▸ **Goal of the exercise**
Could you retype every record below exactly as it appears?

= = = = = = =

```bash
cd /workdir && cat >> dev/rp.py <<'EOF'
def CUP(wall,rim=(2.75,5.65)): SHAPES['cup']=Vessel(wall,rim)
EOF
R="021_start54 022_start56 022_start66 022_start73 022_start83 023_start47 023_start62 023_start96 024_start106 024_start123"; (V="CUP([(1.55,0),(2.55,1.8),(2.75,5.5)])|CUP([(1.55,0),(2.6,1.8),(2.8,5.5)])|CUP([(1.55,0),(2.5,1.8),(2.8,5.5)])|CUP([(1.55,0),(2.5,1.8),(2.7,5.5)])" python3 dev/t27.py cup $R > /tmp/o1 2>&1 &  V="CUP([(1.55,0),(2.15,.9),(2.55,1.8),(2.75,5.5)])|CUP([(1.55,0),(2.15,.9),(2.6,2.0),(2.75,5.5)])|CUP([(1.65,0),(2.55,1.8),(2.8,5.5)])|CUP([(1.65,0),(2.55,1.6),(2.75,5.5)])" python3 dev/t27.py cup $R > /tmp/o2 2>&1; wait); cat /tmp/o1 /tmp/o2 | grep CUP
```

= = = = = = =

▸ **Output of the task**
```bash
cd /workdir && cat >> dev/rp.py <<'EOF'
def CUP(wall,rim=(2.75,5.65)): SHAPES['cup']=Vessel(wall,rim)
EOF
R="021_start54 022_start56 022_start66 022_start73 022_start83 023_start47 023_start62 023_start96 024_start106 024_start123"; (V="CUP([(1.55,0),(2.55,1.8),(2.75,5.5)])|CUP([(1.55,0),(2.6,1.8),(2.8,5.5)])|CUP([(1.55,0),(2.5,1.8),(2.8,5.5)])|CUP([(1.55,0),(2.5,1.8),(2.7,5.5)])" python3 dev/t27.py cup $R > /tmp/o1 2>&1 &  V="CUP([(1.55,0),(2.15,.9),(2.55,1.8),(2.75,5.5)])|CUP([(1.55,0),(2.15,.9),(2.6,2.0),(2.75,5.5)])|CUP([(1.65,0),(2.55,1.8),(2.8,5.5)])|CUP([(1.65,0),(2.55,1.6),(2.75,5.5)])" python3 dev/t27.py cup $R > /tmp/o2 2>&1; wait); cat /tmp/o1 /tmp/o2 | grep CUP
```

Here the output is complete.